Komisioner Tinggi PBB untuk Pengungsi (UNHCR) terpaksa menghentikan sementara proses relokasi pengungsi dari daerah rawan di Chad dan Sudan Selatan ke tempat yang lebih aman akibat kekurangan dana, demikian disampaikan lembaga tersebut, Jumat (18/7).
“Pemangkasan anggaran memaksa UNHCR menghentikan pemindahan para pendatang baru dari wilayah perbatasan ke lokasi yang lebih aman, seperti di Chad dan Sudan Selatan, mengakibatkan ribuan orang kini terdampar di wilayah terpencil,” demikian pernyataan resmi UNHCR.
Sebanyak 75 persen pusat rehabilitasi yang didukung UNHCR untuk perempuan dan anak perempuan, termasuk korban kekerasan seksual, telah ditutup karena keterbatasan anggaran.

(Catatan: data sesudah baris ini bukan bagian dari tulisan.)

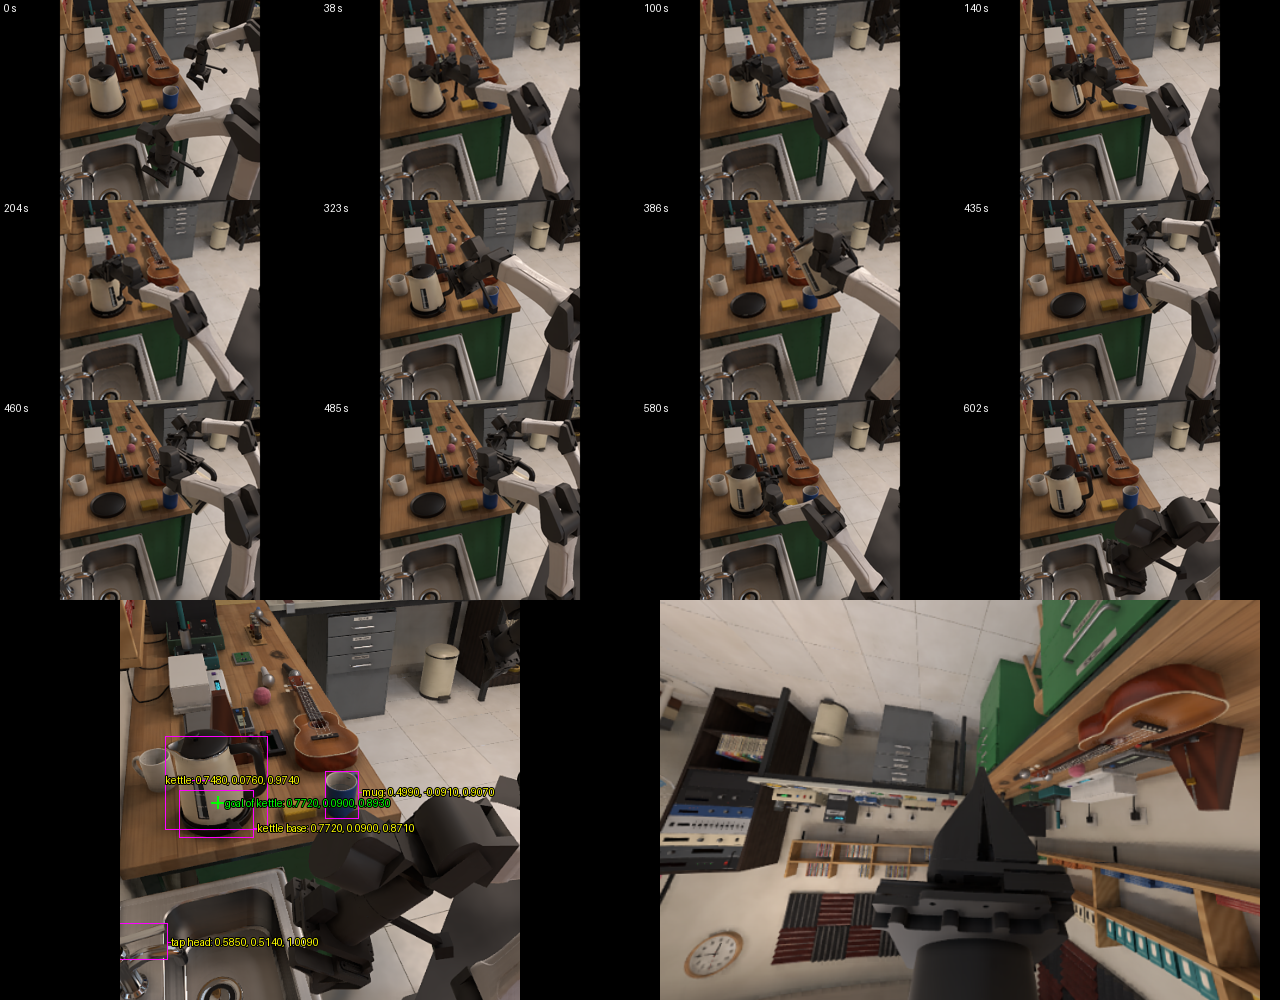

Akibatnya, hingga 80.000 perempuan dan anak perempuan pengungsi tidak lagi memiliki akses terhadap layanan kesehatan, dukungan psikologis, bantuan hukum, maupun bantuan material.
Amerika Serikat merupakan penyumbang terbesar untuk anggaran rutin Perserikatan Bangsa-Bangsa, dengan porsi sebesar 22 persen.
Berdasarkan data PBB per Januari, AS seharusnya membayar sebesar 2,8 miliar dolar AS (sekitar Rp45 triliun), terdiri dari 1,5 miliar dolar (sekitar Rp24 triliun) untuk anggaran rutin organisasi dan sisanya untuk operasi penjaga perdamaian serta anggaran pengadilan internasional.
Pada 2 Mei 2025, dalam rancangan anggaran untuk tahun fiskal 2026, Presiden AS Donald Trump mengusulkan penghentian total pendanaan untuk operasi penjaga perdamaian PBB, yang ia anggap tidak efektif dan terlalu membebani AS secara finansial.
Trump juga mengusulkan penghentian sebagian besar kontribusi wajib dan seluruh kontribusi sukarela kepada berbagai lembaga di bawah PBB, termasuk WHO, UNESCO, dan anggaran rutin organisasi tersebut.